The commissioners decided a caretaker made the most sense — they already have experience with a caretaker arrangement at Point Robinson, another park district property — and in July the park district submitted an “allowable use request” to the RCO. A caretaker, the park district said in its application, “will daily open and close the gates to the parking lot and the property …; walk the trails to pick up litter, and ensure the property is free of overnight campers.” On Aug. 1, RCO approved the park district’s request.

In June, the park district removed the Belle Baldwin house from its website and vacation rental platforms. Asked why they didn’t notify the community that the house was no longer available, commissioners said they were waiting until the situation was more fully resolved.

“Our meetings are open. Our minutes are posted. We don’t have a huge marketing arm,” added Sarah George, who chairs the board. “There’s an awful lot happening. We’re doing the best we can.”

As for the decision to move forward with a tenant selected by Vashon HouseHold, commissioners said they see it as the best possible outcome for a beloved property.

“In a very small way, we’re adding to the stock of affordable housing on the island,” said Hans Van Dusen, another commissioner.

Few islanders actually stayed at the Belle Baldwin house, he noted. It was largely a resource for off-islanders: “I think every board has wrestled with why we’re in the vacation house business. It’s not our core mission.”

Jason Johnson, Vashon HouseHold’s executive director, said his board will decide later this month whether to develop an agreement with the park district and move forward on seeking a tenant. The Home Share Program — which matches tenants with landlords who have certain requests or needs — makes sense in this situation, he said. “This seems to lend itself well to that program,” he said.

“I believe that someone’s income or fiscal reality shouldn’t eliminate them from living in a beautiful, unique, or special place,” he added. “It’s an incredible opportunity for us to increase the availability of affordable housing on Vashon. And it’s also an incredible opportunity for someone who otherwise wouldn’t have this opportunity to live right on the water.”

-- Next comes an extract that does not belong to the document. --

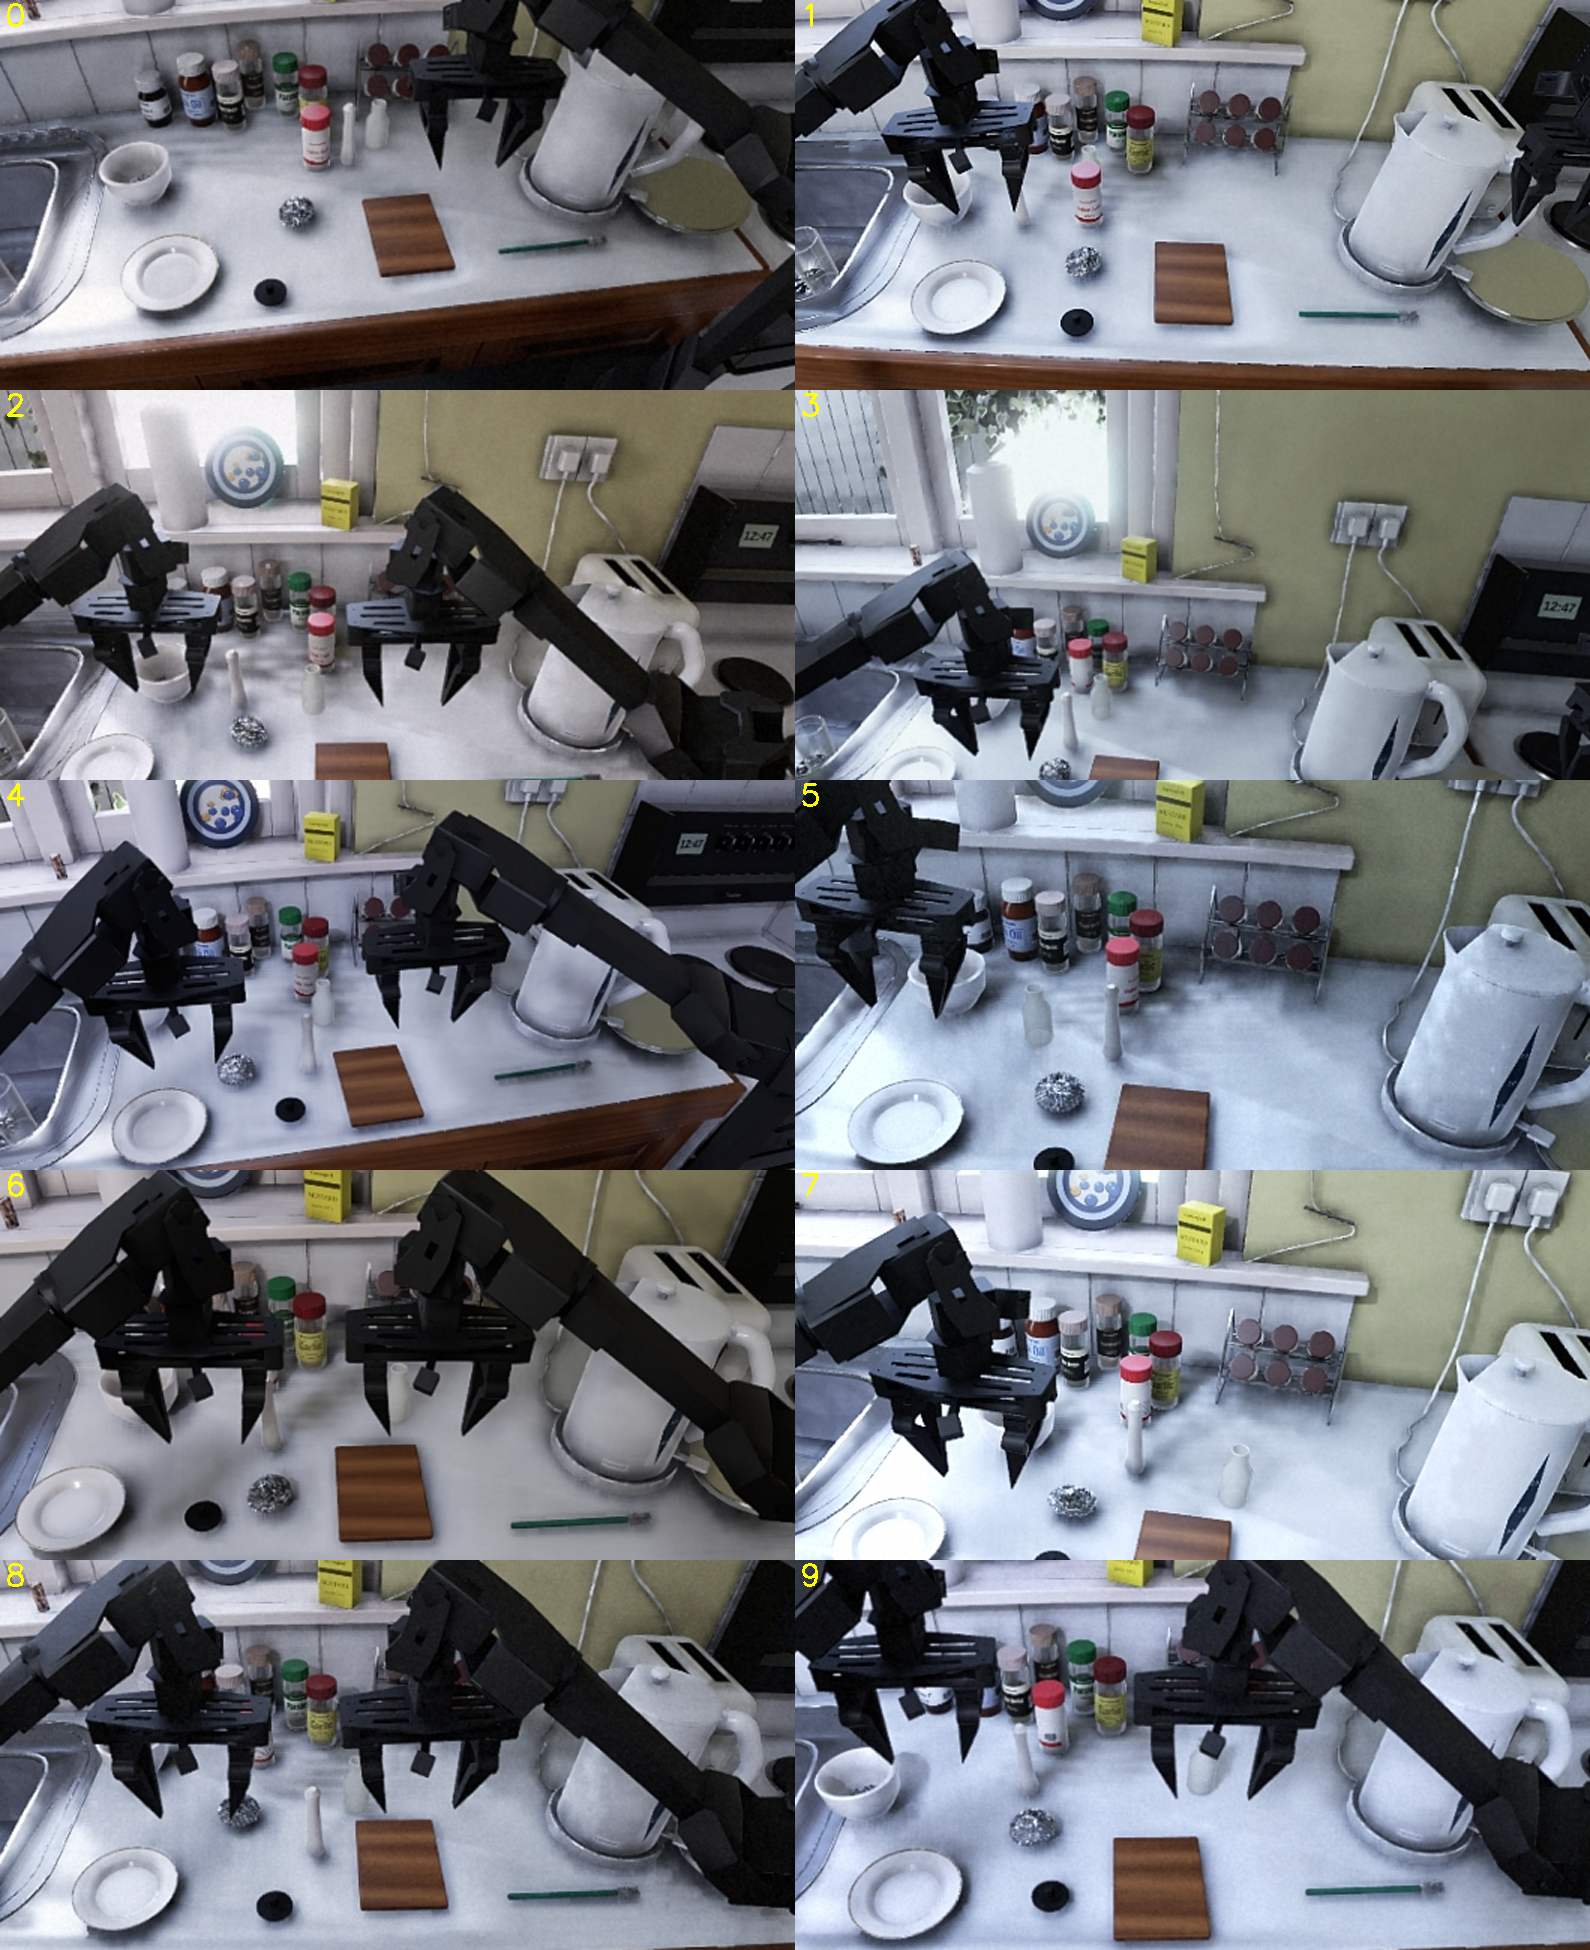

George, the park district’s chair, agreed. “What’s the most good we can do in this situation? I think this is a positive way to move forward.”

What it means for visitors to Fern Cove is not yet clear, commissioners added. The trails and beach that make up the preserve will still be accessible, but the house itself will likely be off-limits. Van Dusen, though, said he hopes a picnic table can be perched at the end of the grassy lawn or nearby on the beach, affording views of the historic home.

“I want to maintain the public’s access to the property, even if there’s a caretaker there,” he said.

Leslie Brown is a former editor of The Beachcomber.